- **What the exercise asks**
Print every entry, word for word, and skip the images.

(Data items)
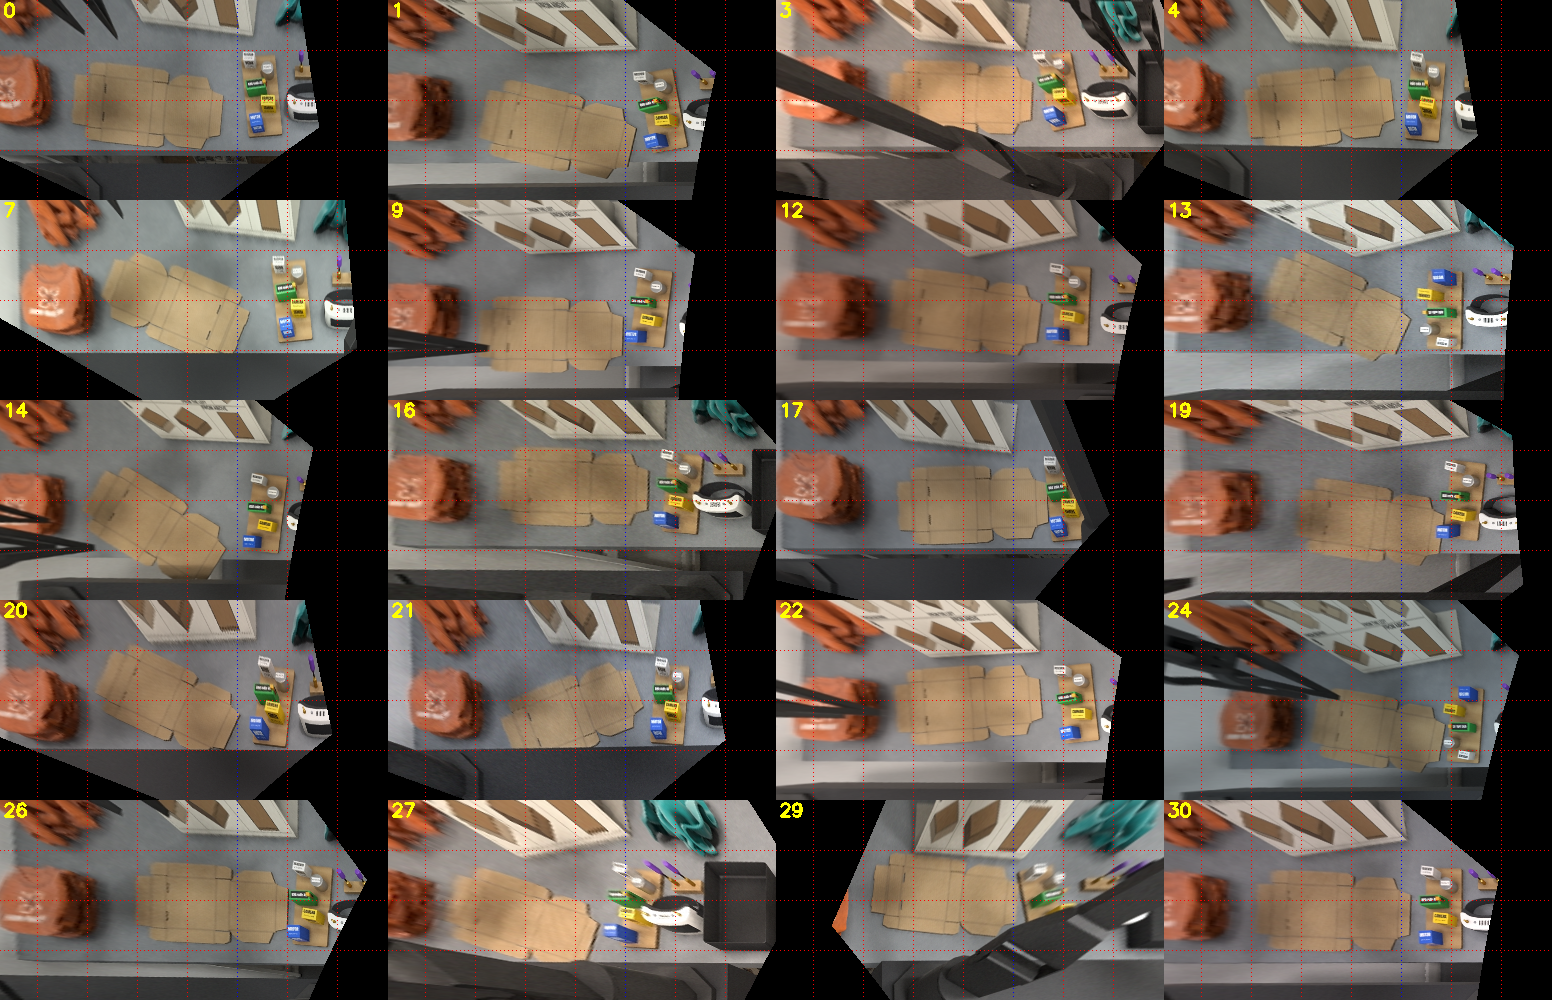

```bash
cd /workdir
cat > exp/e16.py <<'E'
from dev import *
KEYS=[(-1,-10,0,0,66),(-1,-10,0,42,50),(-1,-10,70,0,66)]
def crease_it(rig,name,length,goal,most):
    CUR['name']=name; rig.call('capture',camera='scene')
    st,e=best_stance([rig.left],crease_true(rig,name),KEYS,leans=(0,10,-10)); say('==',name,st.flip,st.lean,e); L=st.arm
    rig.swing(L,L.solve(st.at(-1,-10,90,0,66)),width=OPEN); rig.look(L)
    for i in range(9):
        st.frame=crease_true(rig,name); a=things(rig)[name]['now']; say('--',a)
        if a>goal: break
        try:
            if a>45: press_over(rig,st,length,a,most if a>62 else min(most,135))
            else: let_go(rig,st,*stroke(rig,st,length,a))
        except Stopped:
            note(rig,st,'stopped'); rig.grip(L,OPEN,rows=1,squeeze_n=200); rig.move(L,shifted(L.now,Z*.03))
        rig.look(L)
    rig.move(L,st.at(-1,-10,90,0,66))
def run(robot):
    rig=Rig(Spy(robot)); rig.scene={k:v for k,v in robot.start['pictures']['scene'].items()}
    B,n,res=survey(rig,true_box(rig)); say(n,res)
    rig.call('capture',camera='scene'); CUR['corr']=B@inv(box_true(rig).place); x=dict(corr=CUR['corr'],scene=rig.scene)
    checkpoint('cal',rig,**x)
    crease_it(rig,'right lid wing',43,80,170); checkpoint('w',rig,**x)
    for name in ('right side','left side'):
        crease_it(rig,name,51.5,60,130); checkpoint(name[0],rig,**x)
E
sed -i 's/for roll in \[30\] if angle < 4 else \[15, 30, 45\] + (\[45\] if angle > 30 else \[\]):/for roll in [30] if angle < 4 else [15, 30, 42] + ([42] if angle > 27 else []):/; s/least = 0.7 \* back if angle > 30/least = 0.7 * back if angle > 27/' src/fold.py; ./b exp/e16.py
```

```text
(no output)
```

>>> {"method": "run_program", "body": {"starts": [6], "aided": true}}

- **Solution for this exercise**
```bash
cd /workdir
cat > exp/e16.py <<'E'
from dev import *
KEYS=[(-1,-10,0,0,66),(-1,-10,0,42,50),(-1,-10,70,0,66)]
def crease_it(rig,name,length,goal,most):
    CUR['name']=name; rig.call('capture',camera='scene')
    st,e=best_stance([rig.left],crease_true(rig,name),KEYS,leans=(0,10,-10)); say('==',name,st.flip,st.lean,e); L=st.arm
    rig.swing(L,L.solve(st.at(-1,-10,90,0,66)),width=OPEN); rig.look(L)
    for i in range(9):
        st.frame=crease_true(rig,name); a=things(rig)[name]['now']; say('--',a)
        if a>goal: break
        try:
            if a>45: press_over(rig,st,length,a,most if a>62 else min(most,135))
            else: let_go(rig,st,*stroke(rig,st,length,a))
        except Stopped:
            note(rig,st,'stopped'); rig.grip(L,OPEN,rows=1,squeeze_n=200); rig.move(L,shifted(L.now,Z*.03))
        rig.look(L)
    rig.move(L,st.at(-1,-10,90,0,66))
def run(robot):
    rig=Rig(Spy(robot)); rig.scene={k:v for k,v in robot.start['pictures']['scene'].items()}
    B,n,res=survey(rig,true_box(rig)); say(n,res)
    rig.call('capture',camera='scene'); CUR['corr']=B@inv(box_true(rig).place); x=dict(corr=CUR['corr'],scene=rig.scene)
    checkpoint('cal',rig,**x)
    crease_it(rig,'right lid wing',43,80,170); checkpoint('w',rig,**x)
    for name in ('right side','left side'):
        crease_it(rig,name,51.5,60,130); checkpoint(name[0],rig,**x)
E
sed -i 's/for roll in \[30\] if angle < 4 else \[15, 30, 45\] + (\[45\] if angle > 30 else \[\]):/for roll in [30] if angle < 4 else [15, 30, 42] + ([42] if angle > 27 else []):/; s/least = 0.7 \* back if angle > 30/least = 0.7 * back if angle > 27/' src/fold.py; ./b exp/e16.py
```

```text
(no output)
```

>>> {"method": "run_program", "body": {"starts": [6], "aided": true}}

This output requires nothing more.